What every LOA must include — the essential clauses

Started by Randy Dawson — 15 years ago — 26 views
Randy D from Memphis, TN. Getting a lot of questions from newer members about LOAs so I want to lay out the essential elements. A Letter of Authorization is the legal document that gives you permission to access a client utility account data and communicate with the utility on their behalf. Without it, the utility will not talk to you. A weak LOA means delays, rejected requests, and incomplete data. Here is what every LOA should include at minimum: 1) Full legal name of the account holder exactly as it appears on the utility bill. 2) Complete account numbers for every account being audited. 3) Service addresses for each account. 4) The name and contact information of the authorized representative — that is you. 5) A clear statement of what you are authorized to do: obtain billing records, meter data, rate schedule information, and communicate with utility personnel regarding the account. 6) Duration of the authorization — I recommend 24 months minimum. 7) Signature of the account holder or an authorized officer, with printed name, title, and date. Miss any of these and the utility will bounce your LOA back.
Randy, I would add one more: a clause authorizing the release of interval data and demand data in electronic format. Some utilities will send you 24 months of billing summaries in PDF but refuse to release the 15-minute interval data unless the LOA specifically requests it. The interval data is where the real analysis happens. Without it you are working blind on demand charge and TOU issues.
Good list. I also include language that covers all current and future accounts at the same service address. Clients sometimes have multiple meters they forgot to mention, or they add a new meter during the audit period. If the LOA only covers specific account numbers, you have to go back for a new signature every time a new account appears.
Frank makes a great point about future accounts. I learned this the hard way when a client added a sub-meter for their new EV charging stations. The utility said my LOA did not cover the new account. Had to get a revised signature which delayed the analysis by 3 weeks.
One clause I started adding after a bad experience: authorization to file disputes and rate change requests on behalf of the account holder. Some utilities distinguish between read-only data access and the authority to actually submit filings. If your LOA only authorizes data access, the utility will refuse to process your dispute filing and require the client to submit it directly. That adds weeks to every case.
Angela, excellent addition. The dispute filing authority is critical. My LOA has a section that says the authorized representative is empowered to request billing corrections, file rate schedule change requests, submit dispute claims, and take any other action related to the accurate billing of the accounts listed herein. That broad language covers everything without requiring a new LOA for each action.

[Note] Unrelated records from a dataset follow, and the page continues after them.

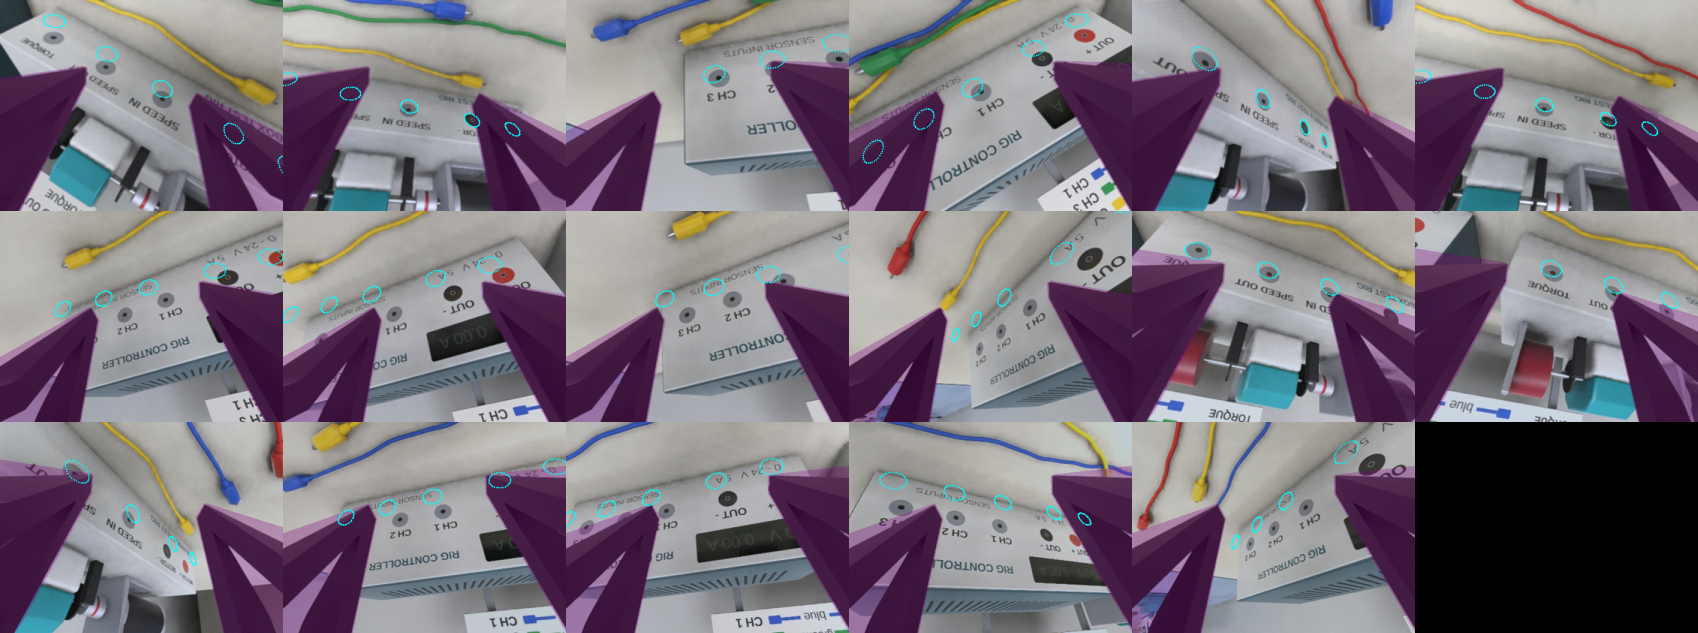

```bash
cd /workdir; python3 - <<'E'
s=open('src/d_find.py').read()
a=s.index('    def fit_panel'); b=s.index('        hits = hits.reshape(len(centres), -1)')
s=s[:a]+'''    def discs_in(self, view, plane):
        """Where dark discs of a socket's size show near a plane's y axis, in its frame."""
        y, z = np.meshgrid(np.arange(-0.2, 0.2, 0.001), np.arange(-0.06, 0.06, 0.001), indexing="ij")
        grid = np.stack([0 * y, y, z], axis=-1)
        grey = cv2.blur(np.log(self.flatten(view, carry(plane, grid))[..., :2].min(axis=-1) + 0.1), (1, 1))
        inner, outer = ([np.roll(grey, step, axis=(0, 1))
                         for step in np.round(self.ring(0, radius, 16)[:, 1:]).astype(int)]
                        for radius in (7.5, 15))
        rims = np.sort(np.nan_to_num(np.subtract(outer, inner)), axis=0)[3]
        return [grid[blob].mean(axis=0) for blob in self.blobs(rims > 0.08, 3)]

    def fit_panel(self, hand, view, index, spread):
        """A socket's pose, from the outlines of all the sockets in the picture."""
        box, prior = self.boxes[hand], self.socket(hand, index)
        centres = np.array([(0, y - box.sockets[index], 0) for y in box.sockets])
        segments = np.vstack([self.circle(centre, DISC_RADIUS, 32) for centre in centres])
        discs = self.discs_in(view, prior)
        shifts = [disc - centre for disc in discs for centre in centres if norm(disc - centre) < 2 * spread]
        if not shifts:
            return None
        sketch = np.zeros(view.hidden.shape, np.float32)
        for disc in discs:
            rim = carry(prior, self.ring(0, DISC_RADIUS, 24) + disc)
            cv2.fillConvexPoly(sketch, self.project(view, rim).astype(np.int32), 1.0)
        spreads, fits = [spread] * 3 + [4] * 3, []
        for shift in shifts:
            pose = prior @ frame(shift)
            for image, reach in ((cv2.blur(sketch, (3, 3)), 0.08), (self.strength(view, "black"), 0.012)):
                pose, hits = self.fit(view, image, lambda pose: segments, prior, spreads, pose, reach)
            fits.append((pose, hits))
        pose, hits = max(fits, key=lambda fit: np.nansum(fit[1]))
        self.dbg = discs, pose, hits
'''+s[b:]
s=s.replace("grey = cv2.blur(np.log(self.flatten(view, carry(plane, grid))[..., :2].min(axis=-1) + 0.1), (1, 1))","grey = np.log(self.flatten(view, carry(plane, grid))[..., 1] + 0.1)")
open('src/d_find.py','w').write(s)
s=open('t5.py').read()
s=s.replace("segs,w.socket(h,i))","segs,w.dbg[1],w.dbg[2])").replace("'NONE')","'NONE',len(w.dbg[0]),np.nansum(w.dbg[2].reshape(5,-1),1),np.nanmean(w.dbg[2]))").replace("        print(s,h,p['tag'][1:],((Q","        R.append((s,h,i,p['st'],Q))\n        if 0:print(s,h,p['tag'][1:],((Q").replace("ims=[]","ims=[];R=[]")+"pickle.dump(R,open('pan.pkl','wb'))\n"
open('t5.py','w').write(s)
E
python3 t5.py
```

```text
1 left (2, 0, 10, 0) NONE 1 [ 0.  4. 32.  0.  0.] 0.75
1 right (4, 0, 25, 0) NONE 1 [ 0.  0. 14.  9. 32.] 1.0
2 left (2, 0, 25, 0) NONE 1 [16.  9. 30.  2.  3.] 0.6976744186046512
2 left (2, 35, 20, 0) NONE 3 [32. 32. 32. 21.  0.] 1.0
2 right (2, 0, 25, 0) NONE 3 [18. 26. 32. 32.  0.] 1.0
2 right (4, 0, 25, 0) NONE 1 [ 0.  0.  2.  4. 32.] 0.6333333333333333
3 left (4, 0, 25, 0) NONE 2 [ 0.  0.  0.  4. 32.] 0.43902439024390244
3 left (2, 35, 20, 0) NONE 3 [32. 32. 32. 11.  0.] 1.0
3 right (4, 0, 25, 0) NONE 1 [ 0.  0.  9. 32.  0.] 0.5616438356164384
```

I also include a confidentiality acknowledgment on the LOA itself — a sentence that says the authorized representative agrees to maintain the confidentiality of all account data obtained under this authorization. Some corporate clients require it before their legal department will approve the LOA. Having it built in saves a round of negotiation.
One more practical tip: always get the LOA signed in ink or via DocuSign with a verifiable audit trail. I had a utility reject a scanned PDF signature because they could not verify it was not copy-pasted from another document. Since then I use DocuSign for everything — it timestamps the signature and provides a certificate of completion that no utility has ever questioned.
Great additions from everyone. To summarize the complete LOA checklist: account holder name, account numbers, service addresses, authorized rep info, scope of authorization (data access AND dispute filing), interval data request, all current and future accounts clause, duration, confidentiality acknowledgment, and verifiable signature. Get all of these right and you will never have an LOA rejected.